Pour une réforme des conditions d’examen des pétitions citoyennes de l’Assemblée nationale
Initiative citoyenne
Pour une réforme des conditions d’examen des pétitions citoyennes de l’Assemblée nationale
Créée en 2019, la plateforme de pétitions de l'Assemblée nationale constitue une avancée démocratique majeure. Son système d'identification empêche toute manipulation et confère une légitimité renforcée aux pétitions citoyennes. Pourtant, les règles actuelles d'examen ne sont pas à la hauteur de cette légitimité et l'absence récurrente de suites institutionnelles données aux pétitions, même les plus soutenues, alimente un sentiment de frustration et de défiance envers nos institutions.
Les trois pétitions les plus populaires de l'histoire de la plateforme illustrent ces limites. La pétition « Non à la loi Duplomb », avec plus de 2,1 millions de signatures, a donné lieu à un débat en séance sans vote. Les pétitions « Contre la présomption de légitime défense pour les forces de l'ordre » et « Non à la loi Yadan », qui ont chacune recueilli plus de 700 000 signatures, ont été classées sans suite. Une telle réponse institutionnelle paraît insuffisante au regard de l'ampleur exceptionnelle de ces mobilisations dans le débat public.
Nous demandons donc une réforme du règlement de l'Assemblée nationale reposant sur deux principes : la transparence et la proportionnalité.

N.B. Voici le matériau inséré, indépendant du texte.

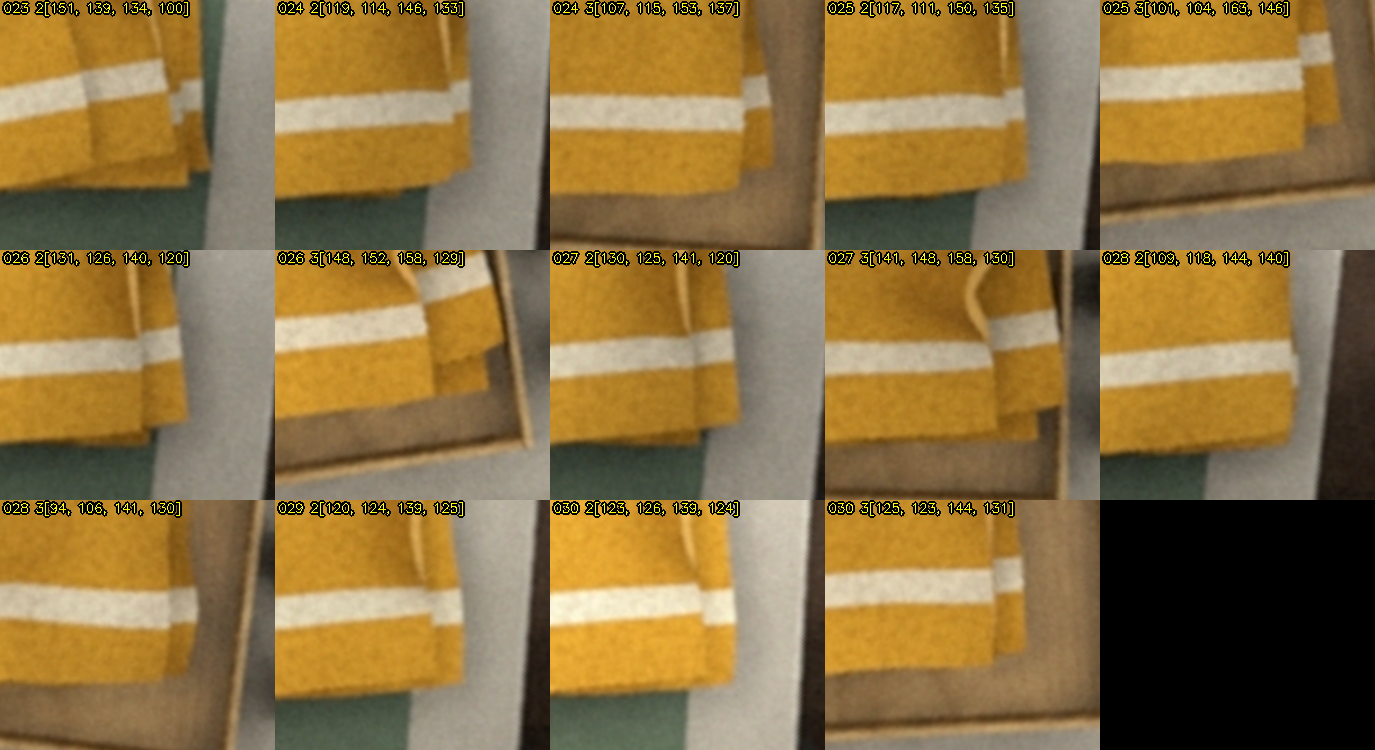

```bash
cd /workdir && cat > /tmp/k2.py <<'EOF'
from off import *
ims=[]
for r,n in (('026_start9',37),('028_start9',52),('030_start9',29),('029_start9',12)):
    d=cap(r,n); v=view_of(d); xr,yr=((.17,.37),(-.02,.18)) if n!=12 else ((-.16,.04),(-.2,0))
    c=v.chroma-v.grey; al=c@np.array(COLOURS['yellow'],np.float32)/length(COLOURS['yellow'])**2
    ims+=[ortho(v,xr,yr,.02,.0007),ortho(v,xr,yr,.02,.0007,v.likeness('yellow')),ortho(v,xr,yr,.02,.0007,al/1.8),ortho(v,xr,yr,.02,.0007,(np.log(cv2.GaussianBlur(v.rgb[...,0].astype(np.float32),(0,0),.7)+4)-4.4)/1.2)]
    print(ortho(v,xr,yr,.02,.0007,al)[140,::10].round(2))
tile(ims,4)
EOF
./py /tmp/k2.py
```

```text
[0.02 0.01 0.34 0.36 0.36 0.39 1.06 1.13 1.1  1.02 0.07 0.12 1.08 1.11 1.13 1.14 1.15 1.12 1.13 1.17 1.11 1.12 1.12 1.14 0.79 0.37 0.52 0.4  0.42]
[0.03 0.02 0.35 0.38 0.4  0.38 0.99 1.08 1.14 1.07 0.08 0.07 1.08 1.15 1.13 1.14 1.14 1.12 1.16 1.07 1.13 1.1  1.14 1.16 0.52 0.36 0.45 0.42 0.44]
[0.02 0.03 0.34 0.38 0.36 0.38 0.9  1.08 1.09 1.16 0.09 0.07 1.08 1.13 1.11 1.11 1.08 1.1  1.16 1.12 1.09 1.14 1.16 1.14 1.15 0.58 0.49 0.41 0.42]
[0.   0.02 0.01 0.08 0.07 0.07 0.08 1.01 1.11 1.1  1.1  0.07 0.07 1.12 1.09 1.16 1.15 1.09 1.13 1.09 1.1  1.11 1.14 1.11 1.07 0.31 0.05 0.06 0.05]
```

- Toute pétition recevable doit rester accessible aux signatures pendant au moins un an, quel que soit son statut (classement, examen en séance ou changement de législature), afin de permettre aux citoyens d'exprimer pleinement leur opinion indépendamment du calendrier parlementaire.
- Dès 100 000 signatures, le classement ne pourra plus relever d’une commission, mais devra être décidé par le Bureau de l’Assemblée et faire l’objet d’un compte rendu détaillé publié sur la page de la pétition.
- Toute pétition atteignant 500 000 signatures, avant tout classement ou changement de législature, devra faire l’objet d’une délibération en séance plénière obligatoirement suivie d’un vote. Le détail du vote devra être publié sur la page de la pétition.
- Si ce seuil des 500 000 signatures est atteint après un classement ou changement de législature, les présidents de groupe auront la faculté de saisir la Conférence des présidents pour demander l’inscription à l’ordre du jour ; en cas d’acceptation, l’examen de la pétition devra également déboucher sur un vote.
En plus de cinq ans d'existence, la plateforme a enregistré près de 4 500 pétitions. Pourtant, seules huit ont dépassé 100 000 signatures et trois seulement ont franchi le seuil des 500 000. Garantir une réponse institutionnelle à ces mobilisations exceptionnelles ne représente donc pas une charge démesurée pour l'Assemblée : c'est une exigence démocratique. Nous appelons l'Assemblée nationale à faire évoluer son règlement afin que l'engagement citoyen ne reste pas lettre morte.